Selama ini, untuk memproduksi Premium, Indonesia mengimpor BBM RON 92 atau 90 yang kemudian dicampur nafta agar menjadi 88. Sedangkan untuk Pertamax, sebagian dari impor dan sebagian lagi diproduksi di kilang di Indonesia.
Pada Juni 2015, Indonesia mengimpor migas sebesar 2,58 miliar dolar AS. Angka tersebut naik sekitar 23,89 persen dari bulan sebelumnya. Peningkatan tersebut disebabkan oleh naiknya impor minyak mentah menjadi 269,3 juta dolar AS serta impor hasil minyak sebesar 266,9 juta dolar AS.
Untungnya, kenaikan impor tersebut belum membuat neraca perdagangan menjadi defisit. Pasalnya, ekspor migas per Juni juga mengalami kenaikan sebesar 6,27 persen dibandingkan Mei menjadi 1,46 miliar dolar AS. Kenaikan ekspor itu juga didorong oleh naiknya ekspor minyak mentah dan hasil minyak.

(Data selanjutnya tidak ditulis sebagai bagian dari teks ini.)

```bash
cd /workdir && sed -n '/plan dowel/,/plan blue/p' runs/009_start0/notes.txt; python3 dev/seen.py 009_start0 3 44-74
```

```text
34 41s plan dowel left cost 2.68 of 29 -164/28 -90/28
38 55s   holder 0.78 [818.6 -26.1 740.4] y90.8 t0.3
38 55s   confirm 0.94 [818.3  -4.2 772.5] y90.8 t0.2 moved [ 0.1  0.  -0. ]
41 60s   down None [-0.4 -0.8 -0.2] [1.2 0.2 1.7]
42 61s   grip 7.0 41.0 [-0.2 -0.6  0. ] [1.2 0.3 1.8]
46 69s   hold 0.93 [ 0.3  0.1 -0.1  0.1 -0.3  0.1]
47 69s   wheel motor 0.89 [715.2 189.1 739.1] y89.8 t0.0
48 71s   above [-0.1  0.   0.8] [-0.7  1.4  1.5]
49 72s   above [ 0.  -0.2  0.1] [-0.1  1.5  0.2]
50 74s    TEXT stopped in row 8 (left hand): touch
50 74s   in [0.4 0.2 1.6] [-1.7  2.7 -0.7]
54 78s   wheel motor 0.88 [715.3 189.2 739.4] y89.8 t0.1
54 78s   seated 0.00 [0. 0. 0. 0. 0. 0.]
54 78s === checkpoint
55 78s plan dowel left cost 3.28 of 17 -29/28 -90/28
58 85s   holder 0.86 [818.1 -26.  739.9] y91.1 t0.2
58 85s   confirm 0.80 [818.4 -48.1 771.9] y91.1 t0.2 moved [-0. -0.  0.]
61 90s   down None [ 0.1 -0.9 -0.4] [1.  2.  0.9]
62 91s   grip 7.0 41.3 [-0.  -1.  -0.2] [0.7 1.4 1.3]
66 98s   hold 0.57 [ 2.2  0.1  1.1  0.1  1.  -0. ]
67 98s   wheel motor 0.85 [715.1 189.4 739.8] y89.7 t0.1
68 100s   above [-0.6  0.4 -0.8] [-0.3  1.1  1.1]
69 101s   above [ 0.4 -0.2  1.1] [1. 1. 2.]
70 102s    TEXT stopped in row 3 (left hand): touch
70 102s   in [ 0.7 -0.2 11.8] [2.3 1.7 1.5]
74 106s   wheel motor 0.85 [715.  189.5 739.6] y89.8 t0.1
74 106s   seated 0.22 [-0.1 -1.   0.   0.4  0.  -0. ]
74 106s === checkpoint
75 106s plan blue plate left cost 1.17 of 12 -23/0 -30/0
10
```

Dibandingkan Juni tahun lalu, impor migas jauh lebih sedikit. Tercatat, Indonesia mengimpor migas senilai 3,39 miliar dolar AS pada Juni 2014.
Namun, Pemerintah seakan tak satu suara bahwa Premium akan menekan impor. Menko sofyan djalil pernah menyebutkan bahwa bahan bakar khusus ini justru akan membuat impor naik. Ia beralasan, impor akan naik karena Pertalite merupakan hasil campuran dari oktan lebih rendah ke tinggi.
Saat ini respons masyarakat akan kehadiran Pertalite cukup baik. Pada hari kedua setelah peluncuran, banyak masyarakat yang membeli BBK baru ini. Bisakah kehadiran Pertalite ini menekan impor atau hanya cara Pertamina untuk menekan kerugian akibat penjualan Premium yang harganya masih dikendalikan Pemerintah?